Research shows certain “hot” foods can help boost overall health.
Chili this, jalapeno that, pepper everything else -- the sheer number of new spicy food offerings continue to crop up all around us. Even that old standby, ketchup, now comes in poblano pepper and sriracha variations. Clearly, Americans have a growing appetite for all things spicy. Happily, this food craze turns out to offer good news for our health. Recent research shows that a little touch of heat in your diet can help prevent heart disease, lower blood pressure, and more. By including some spicy ingredients in your meals, you’re not only adding great flavor, you’re doing your body a favor.
5 positive health effects of adding heat to your meal
Heart Health: Chili peppers and turmeric offer a number of potential benefits to the heart. Both contain powerful anti-inflammatory compounds that aid in circulation and lower blood pressure. The dilating effect of the capsaicin in peppers may even prevent blood clots and lower bad cholesterol. Studies have shown that cultures that consume the most spicy food have a much lower incidence of heart attack and stroke.
Weight Loss: While cutting back on calories and exercise are still the best ways to control weight gain, adding spice to food can actually speed up weight loss. Research suggests that eating hot peppers increases body heat and boosts metabolism, and boosts “fat burning” processes significantly. In addition, the flavor kick tends to make a person feel satisfied more quickly, thereby eating less.
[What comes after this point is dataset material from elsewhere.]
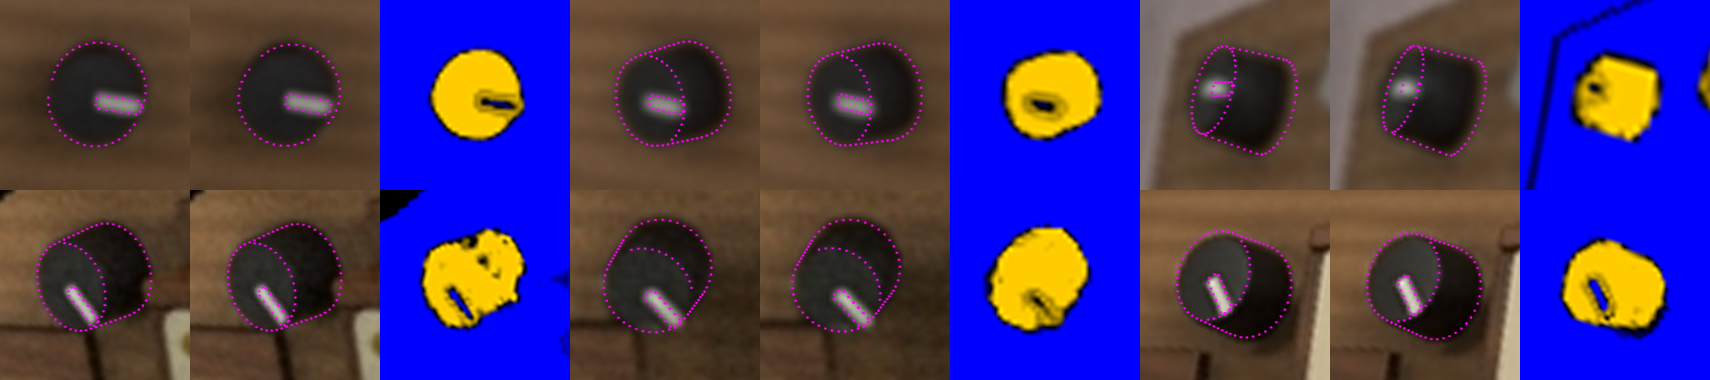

And when food is very spicy, people tend to eat more slowly, so the “full” feeling becomes more apparent sooner. Most of all, that extra flavor helps satisfy general food cravings – which is a good thing when people are trying to lose weight.
Pain Relief: The capsaicin in hot peppers is commonly used in over-the-counter creams for people who have arthritis, muscle pain, shingles, or headaches. Its anti-inflammatory properties are thought to even help with autoimmune conditions, like rheumatoid arthritis. And taken internally, capsaicin has been shown to trigger the release of endorphins, the body’s own “opioids.” Again, research shows that such illnesses are less common in countries where a lot of spicy food is consumed.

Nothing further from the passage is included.